Le prince seul s'alluma un peu, et, l'instinct batailleur se réveillant, il nous dit quelques mots au dessert sur l'éternelle lutte du pays contre les Turcs. Un bon grain d'ambition se mêlait à son patriotisme, et il nous donna à entendre qu'il pourrait bien être nommé chef de l'insurrection permanente qui avait pour idée fixe l'unité du pays et son indépendance.

Quelqu'un fit demander à lui parler, et il sortit en nous priant de l'attendre à table. Alors, le groom, qui était un rabougri de vingt-deux ans, ivre de joie de trouver à qui parler et ambitieux de parler à des comédiens, se mêla sans hésiter à notre conversation.

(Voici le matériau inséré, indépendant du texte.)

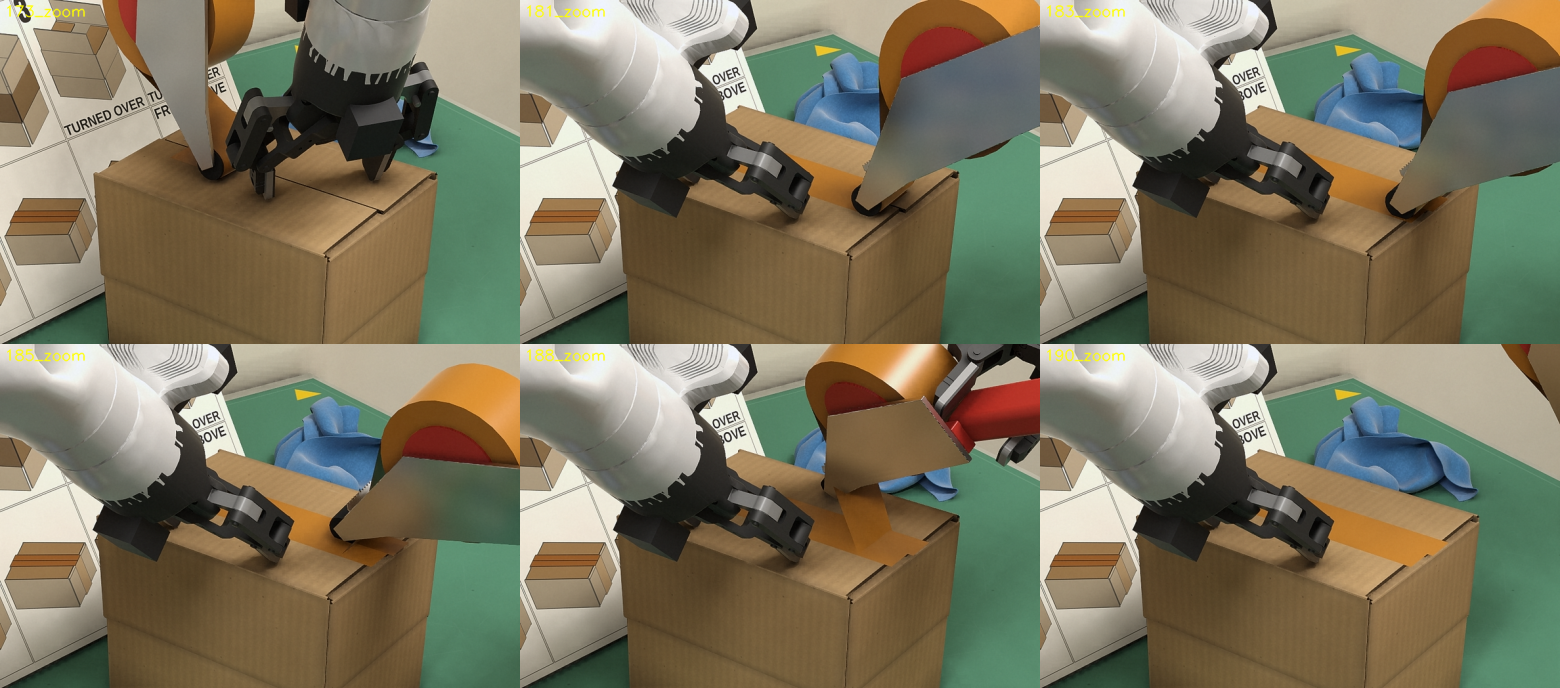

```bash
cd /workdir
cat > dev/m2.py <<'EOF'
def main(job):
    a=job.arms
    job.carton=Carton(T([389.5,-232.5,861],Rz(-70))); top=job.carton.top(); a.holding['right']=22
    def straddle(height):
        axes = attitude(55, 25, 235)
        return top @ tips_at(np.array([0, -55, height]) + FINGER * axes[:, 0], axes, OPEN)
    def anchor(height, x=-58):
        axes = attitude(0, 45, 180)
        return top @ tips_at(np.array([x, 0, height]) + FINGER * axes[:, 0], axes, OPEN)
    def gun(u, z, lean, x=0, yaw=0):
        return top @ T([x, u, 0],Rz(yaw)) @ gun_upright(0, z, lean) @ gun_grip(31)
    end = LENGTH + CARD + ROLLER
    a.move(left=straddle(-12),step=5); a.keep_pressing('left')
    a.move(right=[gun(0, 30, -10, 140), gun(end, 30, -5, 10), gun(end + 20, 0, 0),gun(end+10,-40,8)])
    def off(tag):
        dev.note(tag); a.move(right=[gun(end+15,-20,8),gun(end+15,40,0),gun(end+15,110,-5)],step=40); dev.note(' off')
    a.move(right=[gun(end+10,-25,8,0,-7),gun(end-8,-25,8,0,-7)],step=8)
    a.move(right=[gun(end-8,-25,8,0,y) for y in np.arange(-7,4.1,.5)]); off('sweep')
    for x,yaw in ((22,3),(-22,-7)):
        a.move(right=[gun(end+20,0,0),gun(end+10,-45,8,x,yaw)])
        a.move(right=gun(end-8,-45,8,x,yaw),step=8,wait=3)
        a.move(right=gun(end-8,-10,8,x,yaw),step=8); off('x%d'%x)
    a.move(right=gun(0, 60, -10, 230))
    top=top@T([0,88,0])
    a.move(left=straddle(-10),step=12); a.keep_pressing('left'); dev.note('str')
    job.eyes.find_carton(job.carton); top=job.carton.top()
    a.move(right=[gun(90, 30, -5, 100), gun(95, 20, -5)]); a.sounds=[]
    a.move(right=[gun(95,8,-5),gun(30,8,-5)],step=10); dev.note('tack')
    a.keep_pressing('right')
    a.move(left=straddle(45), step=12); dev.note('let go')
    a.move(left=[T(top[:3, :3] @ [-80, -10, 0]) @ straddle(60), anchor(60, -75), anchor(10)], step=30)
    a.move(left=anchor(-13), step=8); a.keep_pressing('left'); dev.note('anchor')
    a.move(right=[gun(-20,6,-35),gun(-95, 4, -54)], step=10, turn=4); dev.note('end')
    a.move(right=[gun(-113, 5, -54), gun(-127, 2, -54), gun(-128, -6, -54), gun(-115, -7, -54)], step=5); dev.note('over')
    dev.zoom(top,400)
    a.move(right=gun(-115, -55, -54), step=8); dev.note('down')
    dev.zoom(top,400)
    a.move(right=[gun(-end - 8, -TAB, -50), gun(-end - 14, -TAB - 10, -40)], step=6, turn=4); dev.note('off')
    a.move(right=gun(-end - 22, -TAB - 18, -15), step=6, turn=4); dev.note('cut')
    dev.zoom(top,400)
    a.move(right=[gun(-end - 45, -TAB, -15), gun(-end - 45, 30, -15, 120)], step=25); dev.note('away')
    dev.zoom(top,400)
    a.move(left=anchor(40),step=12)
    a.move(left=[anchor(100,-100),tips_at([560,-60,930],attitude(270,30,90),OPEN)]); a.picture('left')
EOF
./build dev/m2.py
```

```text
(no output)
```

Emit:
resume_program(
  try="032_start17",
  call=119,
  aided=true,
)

—N'allez pas croire, nous dit-il, tout ce que vous débite mon maître. C'est un homme terrible à la bataille, je ne dis pas non, mais pas plus que les autres, allez! Ils sont comme ça une cinquantaine de princes qui s'entendent bien pour flanquer des tripotées aux chiens de Turcs, mais qui voudraient tous commander en premier. Mon maître n'y arrivera pas, il est trop Français; sa mère n'était pas plus noble que moi, et son père ne descendait pas tout droit des fameux Klémenti de l'ancien temps. On ne voit pas de bon œil les genres européens que se donne monsieur, et ces gardes du corps que vous voyez là, plantés comme des chandelles, sans entendre un mot de ce que nous disons, nous méprisent; ils voudraient me tordre le cou parce que je rase monsieur quand il veut être propre pendant quelque temps.

—S'il veut être propre, c'est pour nous plaire apparemment, dit Régine; mais dis-nous, petit! cette moustache coupée prouve que, d'ici à quelque temps, ton maître ne compte pas sur la guerre, car cette lèvre bleuâtre ne serait pas d'ordonnance?

—Ça prouve peut-être, répondit le groom, que monseigneur veut tenter un coup de main sans être reconnu; on ne sait pas. Ça m'est égal, à moi: la paix, la guerre, ça se ressemble tant dans ce pays de brigands, qu'on n'en voit pas la différence.

—Des brigands? s'écria Lucinde; j'ai toujours désiré d'en voir. Il y a en a donc par ici?

—Il n'y a que de ça, mademoiselle, et vous en voyez là autour de vous.

—Allons donc! Ces beaux hommes-là?

—Aussi vrai que je vous le dis! C'est comme les loups: ça ne fait pas de mal quand ça n'a pas faim; mais, quand ça manque de tout, gare aux gens qui prennent fantaisie de voir leurs montagnes! Ils sont très-doux et même accueillants quand tout va bien chez eux; mais, quand ils sont trop molestés par les Turcs, il faut bien qu'ils prennent aux étrangers de quoi acheter du pain et de la poudre. Braves gens tout de même! seulement, c'est sauvage et il ne faudrait pas les agacer! Il y a aussi des ramassis de bandits de tout pays qui parcourent la frontière, soi-disant comme patriotes, mais dont il y a bien à se méfier. N'allez jamais vous promener plus loin que le petit lac et ne vous risquez jamais dans la montagne. Je vous le dis sans rire.

Ce garçon intelligent et effronté, qui s'appelait Colinet et que son maître avait surnommé Meta, moitié d'homme, eût volontiers bavardé toute la nuit; mais le prince rentra et nous emmena prendre le café dans son salon, qui était délicieusement arrangé dans un goût bas-empire très-intéressant. Il nous montra tout l'appartement,—sa chambre à coucher, décorée à la française, avec un lit français où il ne couchait pas, préférant s'étendre sur une peau d'ours en hiver et sur une natte en été,—son boudoir et son cabinet de travail. Ces pièces étaient riches, dorées sur toutes les coutures, mais sans caractère ni confortable sérieux. Nous préférâmes rester dans le salon oriental, où nous attendaient de superbes chibouques et des cigares détestables; mais le café épais commençait à nous paraître délicieux. On s'y fait, et le rude marasquin du pays ne nous parut plus si terrible qu'au commencement.